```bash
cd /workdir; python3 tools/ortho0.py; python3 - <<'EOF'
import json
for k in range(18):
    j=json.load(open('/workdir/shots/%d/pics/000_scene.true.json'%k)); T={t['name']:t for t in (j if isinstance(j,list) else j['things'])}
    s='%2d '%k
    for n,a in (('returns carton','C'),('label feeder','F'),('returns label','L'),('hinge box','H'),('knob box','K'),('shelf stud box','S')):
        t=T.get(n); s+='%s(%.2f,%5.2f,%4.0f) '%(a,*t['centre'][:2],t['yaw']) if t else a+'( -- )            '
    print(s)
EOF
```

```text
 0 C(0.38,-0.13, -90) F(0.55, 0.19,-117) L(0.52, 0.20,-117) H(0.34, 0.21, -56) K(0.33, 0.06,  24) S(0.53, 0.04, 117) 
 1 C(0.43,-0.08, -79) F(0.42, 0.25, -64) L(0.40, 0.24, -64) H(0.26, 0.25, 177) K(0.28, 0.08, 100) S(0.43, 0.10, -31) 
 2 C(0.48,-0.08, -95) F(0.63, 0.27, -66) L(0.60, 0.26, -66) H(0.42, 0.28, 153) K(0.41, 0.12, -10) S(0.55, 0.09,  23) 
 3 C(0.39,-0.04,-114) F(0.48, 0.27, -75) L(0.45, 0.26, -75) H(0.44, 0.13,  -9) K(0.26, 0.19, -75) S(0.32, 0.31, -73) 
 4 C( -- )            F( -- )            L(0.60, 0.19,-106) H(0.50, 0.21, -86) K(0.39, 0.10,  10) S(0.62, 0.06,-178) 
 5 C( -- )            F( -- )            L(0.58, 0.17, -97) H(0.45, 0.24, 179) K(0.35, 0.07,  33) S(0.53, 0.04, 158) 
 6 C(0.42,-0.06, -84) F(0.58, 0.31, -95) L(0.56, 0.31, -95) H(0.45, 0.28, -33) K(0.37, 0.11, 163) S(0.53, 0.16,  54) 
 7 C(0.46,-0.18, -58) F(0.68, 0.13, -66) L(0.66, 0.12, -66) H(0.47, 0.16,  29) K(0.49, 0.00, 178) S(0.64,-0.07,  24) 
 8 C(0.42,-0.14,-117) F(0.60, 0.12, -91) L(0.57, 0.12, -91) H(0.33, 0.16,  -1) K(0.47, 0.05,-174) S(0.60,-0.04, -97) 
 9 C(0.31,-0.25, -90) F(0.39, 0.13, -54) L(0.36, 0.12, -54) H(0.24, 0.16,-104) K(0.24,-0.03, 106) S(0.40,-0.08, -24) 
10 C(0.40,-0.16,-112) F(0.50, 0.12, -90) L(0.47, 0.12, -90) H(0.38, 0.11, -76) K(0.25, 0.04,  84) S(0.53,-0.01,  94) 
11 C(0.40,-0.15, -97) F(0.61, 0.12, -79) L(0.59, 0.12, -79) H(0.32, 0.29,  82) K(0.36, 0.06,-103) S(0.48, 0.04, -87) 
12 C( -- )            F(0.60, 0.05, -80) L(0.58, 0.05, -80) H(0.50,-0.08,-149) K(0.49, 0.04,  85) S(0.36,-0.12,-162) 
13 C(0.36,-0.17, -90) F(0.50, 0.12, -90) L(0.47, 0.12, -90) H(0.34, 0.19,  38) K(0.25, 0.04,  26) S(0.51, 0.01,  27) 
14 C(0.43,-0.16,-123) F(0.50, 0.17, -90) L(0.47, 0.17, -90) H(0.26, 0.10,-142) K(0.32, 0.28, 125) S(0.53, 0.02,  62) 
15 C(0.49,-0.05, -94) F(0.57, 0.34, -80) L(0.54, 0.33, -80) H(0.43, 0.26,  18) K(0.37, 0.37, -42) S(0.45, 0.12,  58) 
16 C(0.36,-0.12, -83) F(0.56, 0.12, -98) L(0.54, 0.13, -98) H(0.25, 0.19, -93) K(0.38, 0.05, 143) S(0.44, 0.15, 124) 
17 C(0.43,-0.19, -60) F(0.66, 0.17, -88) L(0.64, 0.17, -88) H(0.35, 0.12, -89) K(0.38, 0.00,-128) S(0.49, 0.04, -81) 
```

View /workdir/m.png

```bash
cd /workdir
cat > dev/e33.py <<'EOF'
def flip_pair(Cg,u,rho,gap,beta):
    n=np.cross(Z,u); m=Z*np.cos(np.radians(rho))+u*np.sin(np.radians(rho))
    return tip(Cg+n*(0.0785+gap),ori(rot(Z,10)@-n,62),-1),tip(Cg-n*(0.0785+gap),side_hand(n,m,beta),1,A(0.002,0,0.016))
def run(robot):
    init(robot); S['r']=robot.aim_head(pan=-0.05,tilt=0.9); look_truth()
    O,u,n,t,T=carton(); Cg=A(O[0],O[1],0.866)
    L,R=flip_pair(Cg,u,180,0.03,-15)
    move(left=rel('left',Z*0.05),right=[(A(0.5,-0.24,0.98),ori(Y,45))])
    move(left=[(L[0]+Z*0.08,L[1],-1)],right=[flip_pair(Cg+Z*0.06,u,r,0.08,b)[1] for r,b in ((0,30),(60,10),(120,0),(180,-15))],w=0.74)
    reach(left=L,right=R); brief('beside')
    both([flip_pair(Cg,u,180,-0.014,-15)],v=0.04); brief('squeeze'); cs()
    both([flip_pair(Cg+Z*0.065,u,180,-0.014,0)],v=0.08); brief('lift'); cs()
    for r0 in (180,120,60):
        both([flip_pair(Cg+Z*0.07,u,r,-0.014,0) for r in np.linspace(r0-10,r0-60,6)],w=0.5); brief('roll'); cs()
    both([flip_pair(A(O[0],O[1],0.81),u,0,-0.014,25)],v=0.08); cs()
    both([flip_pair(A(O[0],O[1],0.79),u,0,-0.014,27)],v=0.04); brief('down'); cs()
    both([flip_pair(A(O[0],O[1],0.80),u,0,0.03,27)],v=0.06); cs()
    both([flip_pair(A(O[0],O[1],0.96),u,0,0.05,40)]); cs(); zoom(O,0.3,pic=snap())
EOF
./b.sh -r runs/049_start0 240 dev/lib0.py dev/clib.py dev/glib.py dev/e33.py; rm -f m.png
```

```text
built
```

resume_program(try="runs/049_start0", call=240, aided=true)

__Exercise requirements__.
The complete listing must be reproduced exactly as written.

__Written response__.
```bash
cd /workdir; python3 tools/ortho0.py; python3 - <<'EOF'
import json
for k in range(18):
    j=json.load(open('/workdir/shots/%d/pics/000_scene.true.json'%k)); T={t['name']:t for t in (j if isinstance(j,list) else j['things'])}
    s='%2d '%k
    for n,a in (('returns carton','C'),('label feeder','F'),('returns label','L'),('hinge box','H'),('knob box','K'),('shelf stud box','S')):
        t=T.get(n); s+='%s(%.2f,%5.2f,%4.0f) '%(a,*t['centre'][:2],t['yaw']) if t else a+'( -- )            '
    print(s)
EOF
```

```text
 0 C(0.38,-0.13, -90) F(0.55, 0.19,-117) L(0.52, 0.20,-117) H(0.34, 0.21, -56) K(0.33, 0.06,  24) S(0.53, 0.04, 117) 
 1 C(0.43,-0.08, -79) F(0.42, 0.25, -64) L(0.40, 0.24, -64) H(0.26, 0.25, 177) K(0.28, 0.08, 100) S(0.43, 0.10, -31) 
 2 C(0.48,-0.08, -95) F(0.63, 0.27, -66) L(0.60, 0.26, -66) H(0.42, 0.28, 153) K(0.41, 0.12, -10) S(0.55, 0.09,  23) 
 3 C(0.39,-0.04,-114) F(0.48, 0.27, -75) L(0.45, 0.26, -75) H(0.44, 0.13,  -9) K(0.26, 0.19, -75) S(0.32, 0.31, -73) 
 4 C( -- )            F( -- )            L(0.60, 0.19,-106) H(0.50, 0.21, -86) K(0.39, 0.10,  10) S(0.62, 0.06,-178) 
 5 C( -- )            F( -- )            L(0.58, 0.17, -97) H(0.45, 0.24, 179) K(0.35, 0.07,  33) S(0.53, 0.04, 158) 
 6 C(0.42,-0.06, -84) F(0.58, 0.31, -95) L(0.56, 0.31, -95) H(0.45, 0.28, -33) K(0.37, 0.11, 163) S(0.53, 0.16,  54) 
 7 C(0.46,-0.18, -58) F(0.68, 0.13, -66) L(0.66, 0.12, -66) H(0.47, 0.16,  29) K(0.49, 0.00, 178) S(0.64,-0.07,  24) 
 8 C(0.42,-0.14,-117) F(0.60, 0.12, -91) L(0.57, 0.12, -91) H(0.33, 0.16,  -1) K(0.47, 0.05,-174) S(0.60,-0.04, -97) 
 9 C(0.31,-0.25, -90) F(0.39, 0.13, -54) L(0.36, 0.12, -54) H(0.24, 0.16,-104) K(0.24,-0.03, 106) S(0.40,-0.08, -24) 
10 C(0.40,-0.16,-112) F(0.50, 0.12, -90) L(0.47, 0.12, -90) H(0.38, 0.11, -76) K(0.25, 0.04,  84) S(0.53,-0.01,  94) 
11 C(0.40,-0.15, -97) F(0.61, 0.12, -79) L(0.59, 0.12, -79) H(0.32, 0.29,  82) K(0.36, 0.06,-103) S(0.48, 0.04, -87) 
12 C( -- )            F(0.60, 0.05, -80) L(0.58, 0.05, -80) H(0.50,-0.08,-149) K(0.49, 0.04,  85) S(0.36,-0.12,-162) 
13 C(0.36,-0.17, -90) F(0.50, 0.12, -90) L(0.47, 0.12, -90) H(0.34, 0.19,  38) K(0.25, 0.04,  26) S(0.51, 0.01,  27) 
14 C(0.43,-0.16,-123) F(0.50, 0.17, -90) L(0.47, 0.17, -90) H(0.26, 0.10,-142) K(0.32, 0.28, 125) S(0.53, 0.02,  62) 
15 C(0.49,-0.05, -94) F(0.57, 0.34, -80) L(0.54, 0.33, -80) H(0.43, 0.26,  18) K(0.37, 0.37, -42) S(0.45, 0.12,  58) 
16 C(0.36,-0.12, -83) F(0.56, 0.12, -98) L(0.54, 0.13, -98) H(0.25, 0.19, -93) K(0.38, 0.05, 143) S(0.44, 0.15, 124) 
17 C(0.43,-0.19, -60) F(0.66, 0.17, -88) L(0.64, 0.17, -88) H(0.35, 0.12, -89) K(0.38, 0.00,-128) S(0.49, 0.04, -81) 
```

View /workdir/m.png

```bash
cd /workdir
cat > dev/e33.py <<'EOF'
def flip_pair(Cg,u,rho,gap,beta):
    n=np.cross(Z,u); m=Z*np.cos(np.radians(rho))+u*np.sin(np.radians(rho))
    return tip(Cg+n*(0.0785+gap),ori(rot(Z,10)@-n,62),-1),tip(Cg-n*(0.0785+gap),side_hand(n,m,beta),1,A(0.002,0,0.016))
def run(robot):
    init(robot); S['r']=robot.aim_head(pan=-0.05,tilt=0.9); look_truth()
    O,u,n,t,T=carton(); Cg=A(O[0],O[1],0.866)
    L,R=flip_pair(Cg,u,180,0.03,-15)
    move(left=rel('left',Z*0.05),right=[(A(0.5,-0.24,0.98),ori(Y,45))])
    move(left=[(L[0]+Z*0.08,L[1],-1)],right=[flip_pair(Cg+Z*0.06,u,r,0.08,b)[1] for r,b in ((0,30),(60,10),(120,0),(180,-15))],w=0.74)
    reach(left=L,right=R); brief('beside')
    both([flip_pair(Cg,u,180,-0.014,-15)],v=0.04); brief('squeeze'); cs()
    both([flip_pair(Cg+Z*0.065,u,180,-0.014,0)],v=0.08); brief('lift'); cs()
    for r0 in (180,120,60):
        both([flip_pair(Cg+Z*0.07,u,r,-0.014,0) for r in np.linspace(r0-10,r0-60,6)],w=0.5); brief('roll'); cs()
    both([flip_pair(A(O[0],O[1],0.81),u,0,-0.014,25)],v=0.08); cs()
    both([flip_pair(A(O[0],O[1],0.79),u,0,-0.014,27)],v=0.04); brief('down'); cs()
    both([flip_pair(A(O[0],O[1],0.80),u,0,0.03,27)],v=0.06); cs()
    both([flip_pair(A(O[0],O[1],0.96),u,0,0.05,40)]); cs(); zoom(O,0.3,pic=snap())
EOF
./b.sh -r runs/049_start0 240 dev/lib0.py dev/clib.py dev/glib.py dev/e33.py; rm -f m.png
```

```text
built
```

resume_program(try="runs/049_start0", call=240, aided=true)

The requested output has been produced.